Schwäbische Zeitung (Ravensburg / Weingarten)
Wehrpflicht kein Heilmittel
Vorstoß zur Wiedereinführung findet wenig Gehör
BERLIN (sal) - Die Wehrpflicht als Gegenmittel zu rechtsextremen Umtrieben bei der Bundeswehr? Nach Bekanntwerden der Vorfälle um Franco A. kam in Berlin ganz schnell die Frage auf, ob eine Wiedereinführung der Wehrpflicht solche Vorfälle nicht verhindern könnte. Der CDUAbgeordnete Patrick Sensburg hatte diese Forderung erhoben und wurde von Lorenz Caffier (CDU), dem Innenminister MecklenburgVorpommerns, unterstützt. Doch Kanzlerin Angela Merkel zog sehr schnell die Reißleine. „Das, was die Bundeswehr braucht, ist Berechenbarkeit in ihrer Entwicklung.“Seitdem herrscht Ruhe. „Die Diskussion ist mit der Klarstellung der Kanzlerin beendet“, sagt CDUVize Thomas Strobl. Der CDU-Bundestagsabgeordnete Roderich Kiesewetter hält die Forderung nach einer Wiedereinführung der Wehrpflicht für ein „falsches Signal zur falschen Zeit“. Das bediene konservative Träume, doch die Diskussion sei vorbei. Im Übrigen gebe es auch in einer Wehrpflichtarmee rechtsradikale Ausschreitungen. Kiesewetter meint: „Unser Land zeichnet sich durch eine Freiwilligenkultur aus.“Eine Ausweitung des sozialen Jahres und des Freiwilligendienstes von heute 148 000 Stellen auf 400 000 sei ein weit besseres Signal.
Patrick Sensburg hatte dagegen beklagt, dass die Streitkräfte keinen Querschnitt der Gesellschaft mehr abbildeten und dadurch das Immunsystem gegen Rechts- und Linksextremismus geschwächt sei.
Das rot-grün regierte Schweden hat gerade nach sieben Jahren Aussetzen beschlossen, zur allgemeinen Wehrpflicht zurückzukehren. In Deutschland hatte der damalige Verteidigungsminister zu Guttenberg (CSU) vor sieben Jahren die allgemeine Wehrpflicht ausgesetzt. Der Grund: Er musste sparen. Innerhalb kürzester Zeit führte er eine der radikalsten Bundeswehrreformen durch und schaffte es, das jahrelange Credo der beiden Volksparteien, dass die allgemeine Wehrpflicht nicht zur Verfügung steht, zu kippen.
Die Vorbehalte sind groß. Die Bundeswehr müsste wieder komplett umplanen, geschlossene Kreiswehrersatzämter und Kasernen wieder öffnen.
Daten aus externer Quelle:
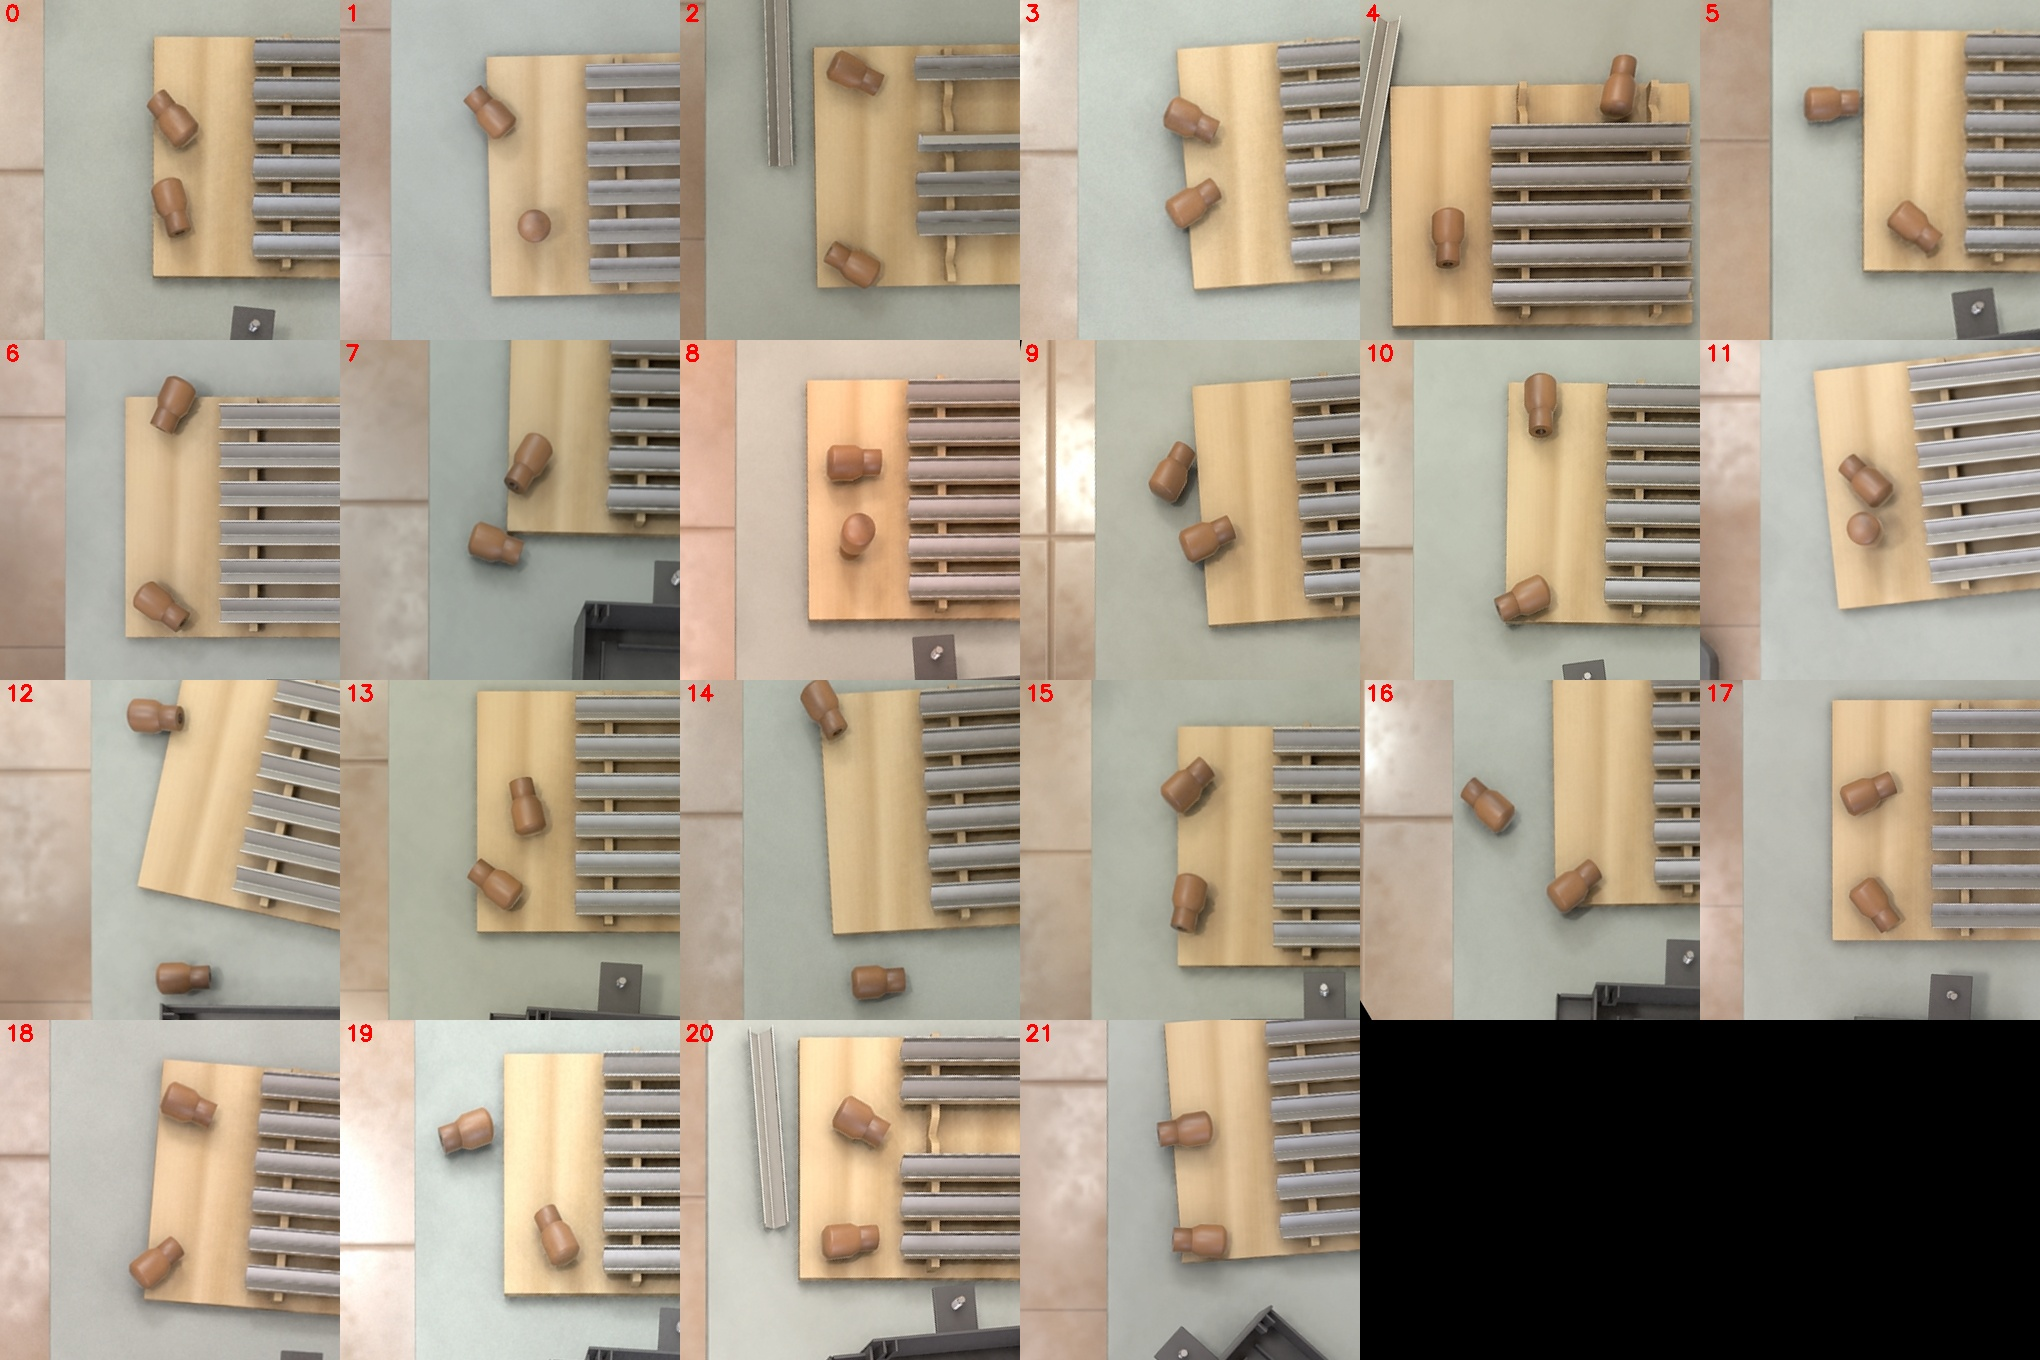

Jungen Männern um die 18 hätten von heute auf morgen wieder eine andere Planung, populär wäre dieser Schritt in der Öffentlichkeit bestimmt nicht.
Alle Parteien außer der AfD lehnen die Wiedereinführung der Wehrpflicht ab. Dass der Bürger in Unifom ein Frühwarnsystem gegen Extremismus sei, gehe am aktuellen Fall vorbei, meinen die Linken. Schließlich sei dem MAD und den Vorgesetzten die völkische Gesinnung von Franco A. bekannt gewesen. Der baden-württembergische Innenminister Thomas Strobl erinnerte überdies daran, dass Franco A. in die Bundeswehr eingetreten sei, als es die Wehrpflicht noch gab.